Form 8-K

UNITED STATES

SECURITIES AND EXCHANGE COMMISSION

WASHINGTON, DC 20549

 


FORM 8-K

 


CURRENT REPORT

Pursuant to Section 13 or 15(d) of the Securities Exchange Act of 1934

Date of Report (Date of earliest event reported): January 24, 2007 (January 18, 2007)

 


POWER EFFICIENCY CORPORATION

(Exact name of registrant as specified in its charter)

 


 

Delaware   0-31805   22-3337365

(State or other jurisdiction

of incorporation)

  Commission File Number  

(IRS Employer

Identification No.)

 

3960 Howard Hughes Pkwy, Suite 460, Las Vegas, NV   89169
(Address of principal executive offices)   (Zip Code)

Registrant’s telephone number, including area code: (702) 697-0377

N/A

(Former name or former address, if changed since last report)

 


Check the appropriate box below if the Form 8-K filing is intended to simultaneously satisfy the filing obligation of the registrant under any of the following provisions:

 

¨ Written communications pursuant to Rule 425 under the Securities Act (17 CFR 230.425)

 

¨ Soliciting material pursuant to Rule 14a-12 under the Exchange Act (17 CFR 240.14a-12)

 

¨ Pre-commencement communications pursuant to Rule 14d-2(b) under the Exchange Act (17 CFR 240.14d-2(b))

 

¨ Pre-commencement communications pursuant to Rule 13e-4(c) under the Exchange Act (17 CFR 240.13e-4(c))

 



INFORMATION TO BE INCLUDED IN THE REPORT

Item 1.01 Entry into a Material Definitive Agreement.

On January 19, 2007, Power Efficiency Corporation (the “Company”) issued and sold units, each unit consisting of two shares of Company common stock and a warrant to purchase one share of common stock, resulting in the sale and issuance of an aggregate of 666,668 shares of its common stock and 333,334 warrants to purchase its common stock (the “Equity Warrants”), in a private offering (the “Offering”) for $200,000 in cash as described in Item 3.02 below, to the party listed on the Securities Purchase Agreement filed as an exhibit hereto. The effective per share purchase price of the common stock was $0.30. In connection with the Offering, the Company must use best efforts to file a registration statement (the “Registration Statement”) to register the common stock issued, as well as those issuable upon exercise of the Equity Warrants, not later than 60 days from the termination of the Offering, and must use its best efforts to have the Registration Statement declared effective not later than 120 days from the termination of the Offering. The Offering will terminate at the earlier of January 31, 2007 or when the Company raises gross proceeds of $4,500,000 under the Offering. The registration obligations of the Company are as set forth in Section 7 of the Securities Purchase Agreement filed as an exhibit hereto. Failure to comply with these registration obligations shall result in the imposition of liquidated damages, requiring the Company to issue to each investor additional shares of Company common stock such that the number of shares of Common Stock included within each unit shall be increased by two percent (2%), up to a maximum additional aggregate percentage amount of twelve percent (12%).

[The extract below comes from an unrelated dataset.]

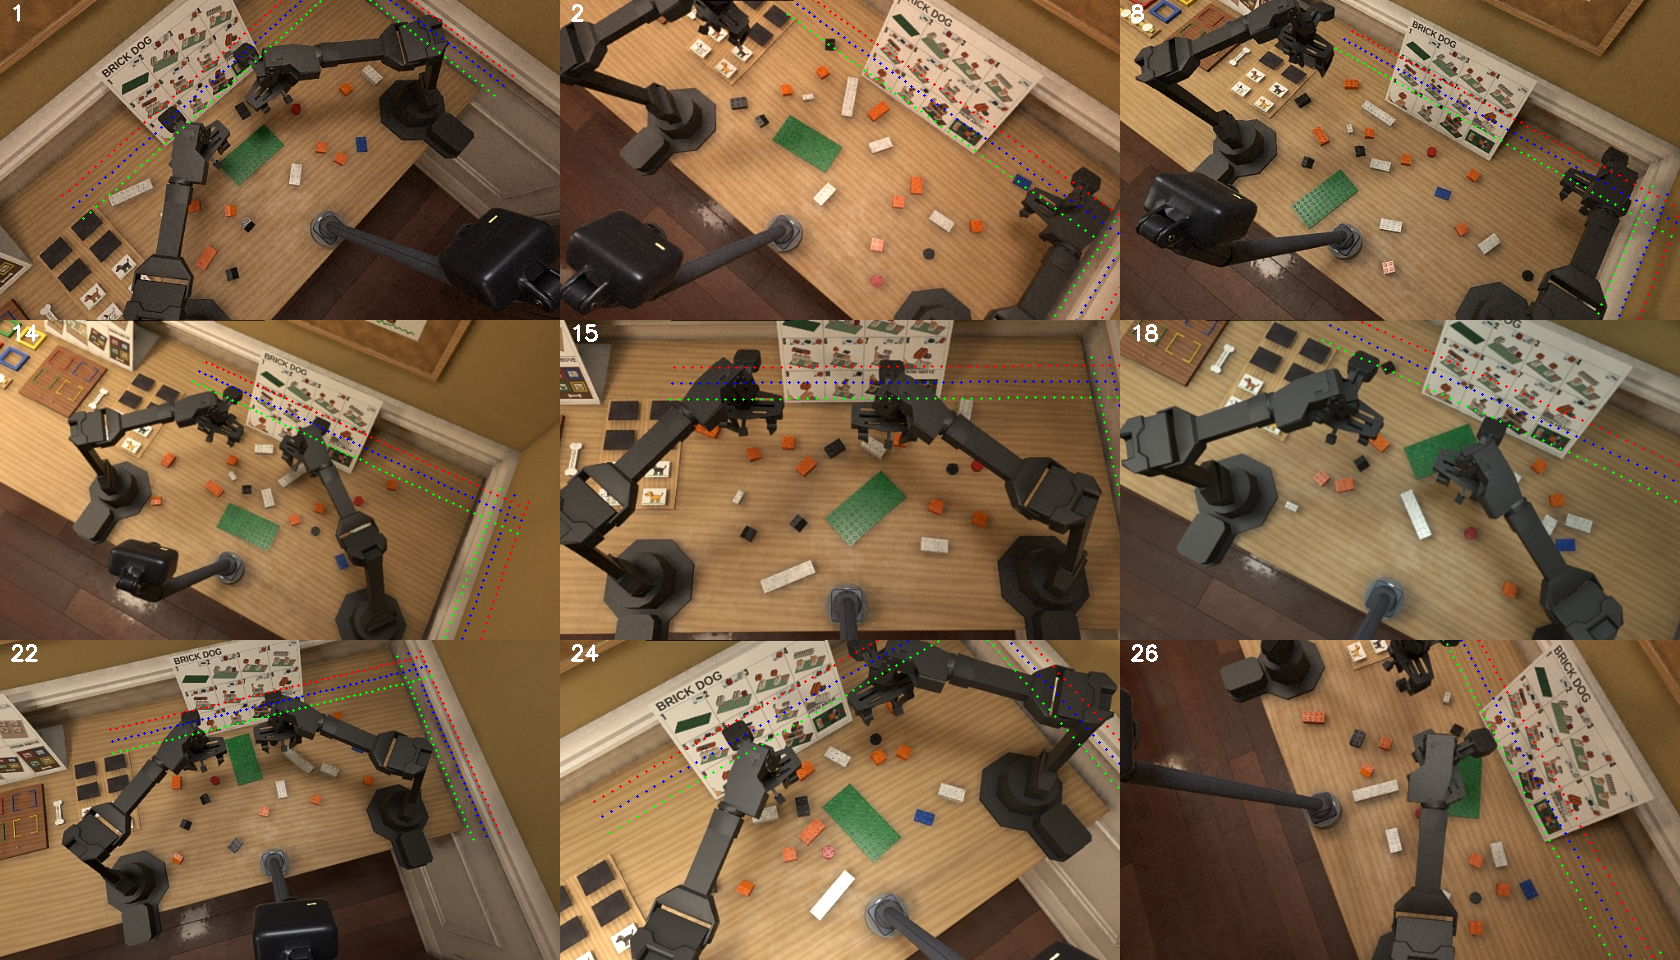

Item 3.02 Unregistered Sale of Securities.

On January 19, 2007, the Company issued and sold 666,668 shares of its common stock and the Equity Warrants, in the Offering for $200,000 in cash. The per share purchase price of the common stock was $0.30. The Equity Warrants have a per share exercise price of $0.40, are exercisable immediately and expire January 18, 2012. The Company must use best efforts to file the Registration Statement to register the common stock issued, together with those issuable upon exercise of the Equity Warrants, not later than 60 days from the termination of the Offering, and must use its best efforts to have the Registration Statement declared effective not later than 120 days from the termination of the Offering. The Offering will terminate at the earlier of January 31, 2007, or when the Company raises gross proceeds of $4,500,000 under the Offering. The Equity Warrants have a cashless exercise provision, but only if the Registration Statement is not then effective.

The Offering was conducted pursuant to an exemption from the registration requirements of the Securities Act of 1933, as amended, pursuant to Regulation D, Section 4(2) and Rule 506 thereunder. No placement agent or underwriter is entitled to compensation in connection with either the Offering or the sale of the Notes and there is no commission, finder’s fee or other compensation due or owing to any party as a result of the transactions described herein.

Item 5.02 Election of Directors and Appointment of Principal Officers.

On January 18, 2007, the Board of Directors of the Company elected Richard Morgan as a Director of the Company. For his services as a Director, Mr. Morgan has been granted 100,000 common stock options, at an exercise price of $0.30 per share, which vest evenly each quarter in 2007, and expire on January 17, 2017. Aside from these stock options, Mr. Morgan does not currently have an employment contract or any other compensation arrangement with the Company Mr. Morgan has not been named or is not presently expected to serve on any committees of the Board of Directors, nor has Mr. Morgan been a party to any other transactions involving the Company.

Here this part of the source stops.